“Social’s future is not community”? I disagree.
Katy Woodrow-Hill, Strategy Partner.
We’ve been loving Admap’s 50th anniversary issue here at Dare. It’s rammed full of articles on the future of brand communications, many of which are insightful and provocative.
That’s certainly the case with Darika Ahrens’ piece on why “Social’s future is not community.”
In fact, we were so deliciously provoked by it, that we decided to respond in writing.
If you haven’t read it, we’ll give you a little summary. Then we’ll bring on our strategy partner and resident leader of all things social media, Katy Woodrow Hill, to give something of a counter view. Then, dear reader, you can decide what to use and what to discard.
Darika’s argument is that the “original dream” of social was that brands could recreate, for commercial gain, the complex social ties that bind communities.
The dream is dead, she asserts, because people just didn’t want brands to play this role.
So what’s left?

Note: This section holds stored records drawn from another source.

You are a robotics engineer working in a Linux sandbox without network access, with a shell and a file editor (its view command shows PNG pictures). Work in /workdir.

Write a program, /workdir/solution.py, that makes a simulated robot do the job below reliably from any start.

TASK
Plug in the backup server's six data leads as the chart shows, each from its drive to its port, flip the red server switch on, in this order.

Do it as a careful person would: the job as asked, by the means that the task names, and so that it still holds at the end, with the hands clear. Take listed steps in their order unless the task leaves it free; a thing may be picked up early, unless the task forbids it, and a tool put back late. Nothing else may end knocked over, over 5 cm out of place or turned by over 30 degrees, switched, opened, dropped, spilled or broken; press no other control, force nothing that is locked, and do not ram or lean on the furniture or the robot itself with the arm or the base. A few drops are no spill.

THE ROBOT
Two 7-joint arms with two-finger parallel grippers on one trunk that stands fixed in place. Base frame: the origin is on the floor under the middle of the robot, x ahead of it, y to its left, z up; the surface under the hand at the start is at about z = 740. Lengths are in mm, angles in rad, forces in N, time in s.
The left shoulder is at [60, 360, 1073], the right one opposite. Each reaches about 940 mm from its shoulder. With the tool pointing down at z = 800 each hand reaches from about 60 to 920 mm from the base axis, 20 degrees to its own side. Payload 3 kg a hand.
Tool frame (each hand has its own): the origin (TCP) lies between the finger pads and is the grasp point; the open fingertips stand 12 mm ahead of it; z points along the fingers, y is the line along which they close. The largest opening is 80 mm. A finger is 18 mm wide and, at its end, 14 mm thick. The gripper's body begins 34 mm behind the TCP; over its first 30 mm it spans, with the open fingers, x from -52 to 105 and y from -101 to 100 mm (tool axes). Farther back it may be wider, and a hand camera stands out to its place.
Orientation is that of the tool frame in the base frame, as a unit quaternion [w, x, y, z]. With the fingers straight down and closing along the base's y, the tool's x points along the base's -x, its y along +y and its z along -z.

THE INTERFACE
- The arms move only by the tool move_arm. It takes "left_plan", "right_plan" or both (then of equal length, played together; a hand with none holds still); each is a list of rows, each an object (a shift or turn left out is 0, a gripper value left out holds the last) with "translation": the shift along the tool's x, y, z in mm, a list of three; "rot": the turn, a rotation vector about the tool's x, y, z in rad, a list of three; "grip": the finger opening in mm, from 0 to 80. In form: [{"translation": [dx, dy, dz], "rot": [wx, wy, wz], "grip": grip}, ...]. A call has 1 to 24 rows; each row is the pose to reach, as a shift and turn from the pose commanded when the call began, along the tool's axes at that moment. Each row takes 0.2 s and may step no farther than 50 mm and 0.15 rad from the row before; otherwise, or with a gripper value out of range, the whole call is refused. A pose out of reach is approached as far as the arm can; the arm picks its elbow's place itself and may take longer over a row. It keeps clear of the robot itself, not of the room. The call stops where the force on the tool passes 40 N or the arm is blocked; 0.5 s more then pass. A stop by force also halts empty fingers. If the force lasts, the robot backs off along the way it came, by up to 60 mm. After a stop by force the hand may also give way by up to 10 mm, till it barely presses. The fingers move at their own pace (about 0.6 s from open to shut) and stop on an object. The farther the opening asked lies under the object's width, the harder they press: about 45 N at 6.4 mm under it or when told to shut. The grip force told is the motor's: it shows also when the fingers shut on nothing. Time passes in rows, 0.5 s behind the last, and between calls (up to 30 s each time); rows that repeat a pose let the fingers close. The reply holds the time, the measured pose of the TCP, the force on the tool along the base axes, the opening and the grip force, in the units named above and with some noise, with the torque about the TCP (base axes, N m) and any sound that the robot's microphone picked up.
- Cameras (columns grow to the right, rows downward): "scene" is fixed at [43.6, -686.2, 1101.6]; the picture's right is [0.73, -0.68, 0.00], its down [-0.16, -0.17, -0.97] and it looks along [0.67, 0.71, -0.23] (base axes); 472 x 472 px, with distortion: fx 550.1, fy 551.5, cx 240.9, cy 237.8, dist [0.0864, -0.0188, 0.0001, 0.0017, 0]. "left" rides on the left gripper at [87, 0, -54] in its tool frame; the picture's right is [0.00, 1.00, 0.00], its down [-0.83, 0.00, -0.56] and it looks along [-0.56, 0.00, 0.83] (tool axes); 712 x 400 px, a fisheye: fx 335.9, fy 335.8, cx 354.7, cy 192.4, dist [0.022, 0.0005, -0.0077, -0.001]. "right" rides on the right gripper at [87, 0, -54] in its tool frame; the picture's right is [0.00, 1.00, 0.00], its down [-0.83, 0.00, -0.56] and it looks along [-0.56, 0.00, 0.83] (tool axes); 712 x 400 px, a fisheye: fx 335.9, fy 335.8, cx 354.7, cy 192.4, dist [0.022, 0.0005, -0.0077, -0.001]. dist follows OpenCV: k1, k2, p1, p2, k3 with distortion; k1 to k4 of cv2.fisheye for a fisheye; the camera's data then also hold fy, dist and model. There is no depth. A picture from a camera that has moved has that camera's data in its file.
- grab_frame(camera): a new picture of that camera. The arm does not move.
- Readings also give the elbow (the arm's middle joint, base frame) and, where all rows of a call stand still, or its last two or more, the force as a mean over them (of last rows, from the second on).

At one point, she gets very reductionist: “Advertising is the only space left for brands in social.” Then she recants – or, at least, finds another couple of reasons for brands to use social – when she says: “Brands need to ditch the community ideology. Then invest in the parts of social media that are working: advertising, customer service, and data.”
According to Arhens, “the true future of social media” is to “take social data, social signals if you like, and use them to customise brand experiences. Customisation. Personalisation. This is the Holy Grail for both consumers and brands today. Because it’s something that both sides want….It doesn’t even require a direct conversation.”
Amazon’s use of its customers’ Facebook and Twitter accounts is a pioneering case in point. “Doing this allows Amazon to access my social graph,” Ahrens writes. “This reveals more about me and my true preferences, not just my purchase history.” All of which leads to a better customer experience.
We like a lot of what Ahrens is saying here. We believe everything a brand does should be framed within the overall customer experience and be designed to make this experience better. Hence, building community for the sake of…well, building community…is a bit of a nonsense.
But, where we take issue is her assertion that this was the “original dream”. And, indeed, that building community is now always, inherently wrong.
Contained within her own article is the example of Sony Europe – whose forums provide always on, peer-to-peer customer service. It saves Sony money (one ‘super user’ actually does the work of three Sony employees, according to Sony’s own calculations, Ahrens tells us).
Her point is that the brand itself is absent from these interactions. Perhaps. But it’s still hosting them. It’s still an official Sony community. So how does that make the building of community a dumb thing?
Such are the perils of polemic. We don’t wish to be overly critical. But we do think a bit of perspective is needed.
Dare’s own strategy partner, Katy Woodrow Hill, started her career in community marketing. While she freely admits that this makes her “somewhat biased”, we thought she’d be the ideal person to provide a counter-view to Ahrens’ argument. So we’ve given over the rest of this post to what Katy has to say.
“I can’t help but be a big supporter of community marketing. I really want brand communities and social marketing to exist beyond just comms channels in order to keep brands accountable. I’m very much aligned to a view that social media should run throughout a business as a way of behaving, because it forces brands to create better experiences and means they can’t just create advertising to paper over the cracks.
“I think this article boxes social marketing into a comms corner. I don’t agree that the future of social is non-conversational. This is for the simple reason that humans are conversational and they want stories and they want dialogue — perhaps not with faceless brands, but definitely with people who buy those brands or who work in those businesses. That’s when community becomes the partner to great experience.
“Brands may not always succeed at creating communities, but there is proof to show that participating in communities around shared passions can be extremely effective for brands.
Sometimes these communities are created, sometimes they’re just facilitated by brands.
Look at Starbucks, IBM, Nike, Apple, Red Bull — they have genuine communities congregating around them, created or not.
“The best and most effective work I’ve seen and done is when brands have a genuine reason to positively participate within relevant communities and (shock horror!) where they manage to add value….where they collaborate and co-create products and services; where they serve customers in those communities or inspire them with ideas, which create new avenues of conversation. All of this can be proven to drive consideration and often direct sales.
“Great community engagement happens when brands don’t try to control or own communities. Brands who’ve done well in this learn quickly that if they don’t serve these communities then it won’t work.
“But isn’t that the biggest thing we should all have learned by now from social media? It’s a lesson for marketing in general rather than just a social media rule: the customer calls the shots now. Brands need to roll with it, work with this reality, respond and serve.
“I also agree with Darika Ahrens that brands should also use data insight to respond and serve indirectly – delivering just what you always wanted without even having to ask you what you wanted is way more impactful than simply giving you what you asked for. It’s a new kind of magic and it is a big part of what makes for memorable and delightful customer experience
“I love the idea that when brands get the experience thing right, people are naturally attracted. Red Bull claims to have found the correlation between social media community and sales, which also raises another point that ‘community’ doesn’t have to be in one place, but is instead a behaviour that glues everything together. When brands understand that, they can win big.”